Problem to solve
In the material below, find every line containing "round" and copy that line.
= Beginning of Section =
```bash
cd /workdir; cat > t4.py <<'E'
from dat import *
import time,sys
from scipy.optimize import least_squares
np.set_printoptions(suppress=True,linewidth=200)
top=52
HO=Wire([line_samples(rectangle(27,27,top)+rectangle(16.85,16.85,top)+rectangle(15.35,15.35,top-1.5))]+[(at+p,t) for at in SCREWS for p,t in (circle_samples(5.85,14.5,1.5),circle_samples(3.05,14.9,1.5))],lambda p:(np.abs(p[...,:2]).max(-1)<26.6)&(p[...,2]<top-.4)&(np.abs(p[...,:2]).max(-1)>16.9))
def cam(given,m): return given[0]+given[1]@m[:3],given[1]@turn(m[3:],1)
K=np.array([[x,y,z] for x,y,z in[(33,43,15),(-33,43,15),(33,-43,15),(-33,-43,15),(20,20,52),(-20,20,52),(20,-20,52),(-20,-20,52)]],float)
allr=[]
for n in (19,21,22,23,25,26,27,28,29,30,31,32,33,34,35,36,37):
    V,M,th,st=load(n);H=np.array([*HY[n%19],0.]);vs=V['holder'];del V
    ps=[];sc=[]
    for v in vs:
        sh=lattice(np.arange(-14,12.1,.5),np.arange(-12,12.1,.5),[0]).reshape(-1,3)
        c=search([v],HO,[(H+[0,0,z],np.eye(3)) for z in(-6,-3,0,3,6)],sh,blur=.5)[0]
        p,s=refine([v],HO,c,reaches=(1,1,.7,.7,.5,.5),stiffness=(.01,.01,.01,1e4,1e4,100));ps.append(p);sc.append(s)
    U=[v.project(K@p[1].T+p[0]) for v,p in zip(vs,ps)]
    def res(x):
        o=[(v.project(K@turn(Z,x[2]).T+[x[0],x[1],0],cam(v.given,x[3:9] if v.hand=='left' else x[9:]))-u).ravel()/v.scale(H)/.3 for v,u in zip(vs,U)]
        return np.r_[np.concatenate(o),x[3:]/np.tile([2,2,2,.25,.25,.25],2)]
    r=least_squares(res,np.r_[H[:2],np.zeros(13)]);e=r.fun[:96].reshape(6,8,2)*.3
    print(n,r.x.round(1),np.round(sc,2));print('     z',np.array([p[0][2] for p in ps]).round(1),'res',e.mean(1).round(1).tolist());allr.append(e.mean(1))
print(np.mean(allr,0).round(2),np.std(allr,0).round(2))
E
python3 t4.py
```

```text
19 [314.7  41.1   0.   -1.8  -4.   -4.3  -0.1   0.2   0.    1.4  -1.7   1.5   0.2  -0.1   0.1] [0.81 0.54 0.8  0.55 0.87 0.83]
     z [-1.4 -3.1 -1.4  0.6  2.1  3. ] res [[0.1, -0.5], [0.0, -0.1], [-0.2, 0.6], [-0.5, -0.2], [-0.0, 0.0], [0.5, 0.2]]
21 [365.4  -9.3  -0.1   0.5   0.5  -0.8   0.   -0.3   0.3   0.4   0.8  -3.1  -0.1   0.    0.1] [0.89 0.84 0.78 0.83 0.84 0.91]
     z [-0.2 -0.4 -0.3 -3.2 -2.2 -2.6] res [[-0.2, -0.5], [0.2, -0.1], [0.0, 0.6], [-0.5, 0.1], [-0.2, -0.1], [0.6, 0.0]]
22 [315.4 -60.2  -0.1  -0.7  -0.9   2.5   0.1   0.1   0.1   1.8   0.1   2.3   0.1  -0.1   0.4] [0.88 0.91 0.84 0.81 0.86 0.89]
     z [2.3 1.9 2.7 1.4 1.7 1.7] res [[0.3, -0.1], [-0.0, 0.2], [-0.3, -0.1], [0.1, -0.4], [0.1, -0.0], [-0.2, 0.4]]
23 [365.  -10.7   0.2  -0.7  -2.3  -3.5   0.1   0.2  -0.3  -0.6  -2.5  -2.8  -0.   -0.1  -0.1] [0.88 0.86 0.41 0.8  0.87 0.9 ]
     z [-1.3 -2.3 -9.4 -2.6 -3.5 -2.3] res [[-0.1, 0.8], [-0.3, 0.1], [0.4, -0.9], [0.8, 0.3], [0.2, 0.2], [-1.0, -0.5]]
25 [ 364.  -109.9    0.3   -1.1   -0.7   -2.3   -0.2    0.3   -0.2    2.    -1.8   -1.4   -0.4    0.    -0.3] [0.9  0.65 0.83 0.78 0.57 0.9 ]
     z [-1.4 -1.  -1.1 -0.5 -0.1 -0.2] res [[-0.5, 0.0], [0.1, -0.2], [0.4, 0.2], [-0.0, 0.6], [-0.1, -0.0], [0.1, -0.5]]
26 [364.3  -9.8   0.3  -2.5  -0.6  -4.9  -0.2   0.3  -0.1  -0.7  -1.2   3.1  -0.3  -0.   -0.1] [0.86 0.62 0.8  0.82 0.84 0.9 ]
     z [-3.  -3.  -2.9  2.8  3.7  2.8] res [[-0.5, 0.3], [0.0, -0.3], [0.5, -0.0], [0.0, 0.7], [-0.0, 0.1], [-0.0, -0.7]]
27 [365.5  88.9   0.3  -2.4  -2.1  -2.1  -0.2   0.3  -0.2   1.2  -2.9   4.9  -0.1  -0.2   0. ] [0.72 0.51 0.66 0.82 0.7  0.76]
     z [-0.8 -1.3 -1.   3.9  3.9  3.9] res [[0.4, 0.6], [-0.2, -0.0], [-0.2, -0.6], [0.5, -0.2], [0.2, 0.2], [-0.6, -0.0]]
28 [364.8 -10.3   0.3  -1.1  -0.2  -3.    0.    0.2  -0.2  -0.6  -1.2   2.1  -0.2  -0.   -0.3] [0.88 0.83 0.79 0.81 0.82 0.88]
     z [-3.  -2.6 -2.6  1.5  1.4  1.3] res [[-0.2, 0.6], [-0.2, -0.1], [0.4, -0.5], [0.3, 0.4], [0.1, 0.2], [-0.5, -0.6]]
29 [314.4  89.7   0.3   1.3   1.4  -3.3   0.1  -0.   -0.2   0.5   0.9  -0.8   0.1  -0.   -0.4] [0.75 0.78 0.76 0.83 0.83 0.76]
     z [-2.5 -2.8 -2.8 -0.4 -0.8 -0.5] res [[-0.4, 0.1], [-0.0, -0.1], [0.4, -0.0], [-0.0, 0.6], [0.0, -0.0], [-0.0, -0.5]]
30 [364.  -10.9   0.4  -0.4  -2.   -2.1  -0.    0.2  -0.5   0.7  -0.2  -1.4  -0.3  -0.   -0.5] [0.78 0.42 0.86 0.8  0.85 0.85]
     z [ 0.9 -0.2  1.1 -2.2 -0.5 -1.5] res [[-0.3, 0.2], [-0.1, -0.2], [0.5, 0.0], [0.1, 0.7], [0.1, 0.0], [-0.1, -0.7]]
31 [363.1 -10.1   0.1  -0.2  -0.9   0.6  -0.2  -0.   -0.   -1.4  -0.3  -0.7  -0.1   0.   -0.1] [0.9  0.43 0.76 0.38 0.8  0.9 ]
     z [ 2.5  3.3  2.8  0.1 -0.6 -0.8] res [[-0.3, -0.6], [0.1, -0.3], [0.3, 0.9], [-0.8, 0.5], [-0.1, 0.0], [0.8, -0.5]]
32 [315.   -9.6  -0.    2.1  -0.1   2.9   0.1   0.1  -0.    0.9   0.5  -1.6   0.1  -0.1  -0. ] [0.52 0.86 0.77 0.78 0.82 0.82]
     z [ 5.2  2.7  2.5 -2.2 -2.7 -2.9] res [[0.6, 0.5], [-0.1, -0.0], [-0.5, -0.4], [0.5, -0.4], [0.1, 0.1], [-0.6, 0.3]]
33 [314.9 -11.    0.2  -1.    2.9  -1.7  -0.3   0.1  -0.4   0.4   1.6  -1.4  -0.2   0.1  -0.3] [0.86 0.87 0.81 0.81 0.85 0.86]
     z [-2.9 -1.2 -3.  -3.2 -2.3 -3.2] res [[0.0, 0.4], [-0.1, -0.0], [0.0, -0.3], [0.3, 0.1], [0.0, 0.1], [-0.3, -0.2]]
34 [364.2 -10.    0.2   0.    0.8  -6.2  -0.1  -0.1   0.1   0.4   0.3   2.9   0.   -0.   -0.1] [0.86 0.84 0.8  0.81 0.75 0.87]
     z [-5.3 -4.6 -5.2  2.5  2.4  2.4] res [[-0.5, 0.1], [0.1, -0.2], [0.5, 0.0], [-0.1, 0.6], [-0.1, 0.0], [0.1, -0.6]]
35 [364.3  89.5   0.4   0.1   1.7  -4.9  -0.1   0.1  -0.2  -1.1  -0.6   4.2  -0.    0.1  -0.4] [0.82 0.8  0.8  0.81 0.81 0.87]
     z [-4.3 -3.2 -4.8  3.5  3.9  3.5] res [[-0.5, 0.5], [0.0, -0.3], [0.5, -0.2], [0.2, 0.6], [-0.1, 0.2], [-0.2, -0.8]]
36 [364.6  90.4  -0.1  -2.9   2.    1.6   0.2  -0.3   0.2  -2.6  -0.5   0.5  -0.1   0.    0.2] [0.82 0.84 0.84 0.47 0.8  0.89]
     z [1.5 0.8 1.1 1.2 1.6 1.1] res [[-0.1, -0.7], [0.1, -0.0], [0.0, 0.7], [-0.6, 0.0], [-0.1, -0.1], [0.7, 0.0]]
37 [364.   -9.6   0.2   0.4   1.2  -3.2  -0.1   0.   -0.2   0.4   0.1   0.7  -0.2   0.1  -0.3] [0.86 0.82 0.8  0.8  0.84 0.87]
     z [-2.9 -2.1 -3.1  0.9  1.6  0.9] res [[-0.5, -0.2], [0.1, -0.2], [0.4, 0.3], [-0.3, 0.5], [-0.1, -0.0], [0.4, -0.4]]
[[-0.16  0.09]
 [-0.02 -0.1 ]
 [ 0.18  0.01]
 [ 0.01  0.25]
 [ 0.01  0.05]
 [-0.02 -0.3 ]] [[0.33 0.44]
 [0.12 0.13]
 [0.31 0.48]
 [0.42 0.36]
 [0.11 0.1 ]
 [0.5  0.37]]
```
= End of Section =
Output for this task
    print(n,r.x.round(1),np.round(sc,2));print('     z',np.array([p[0][2] for p in ps]).round(1),'res',e.mean(1).round(1).tolist());allr.append(e.mean(1))
print(np.mean(allr,0).round(2),np.std(allr,0).round(2))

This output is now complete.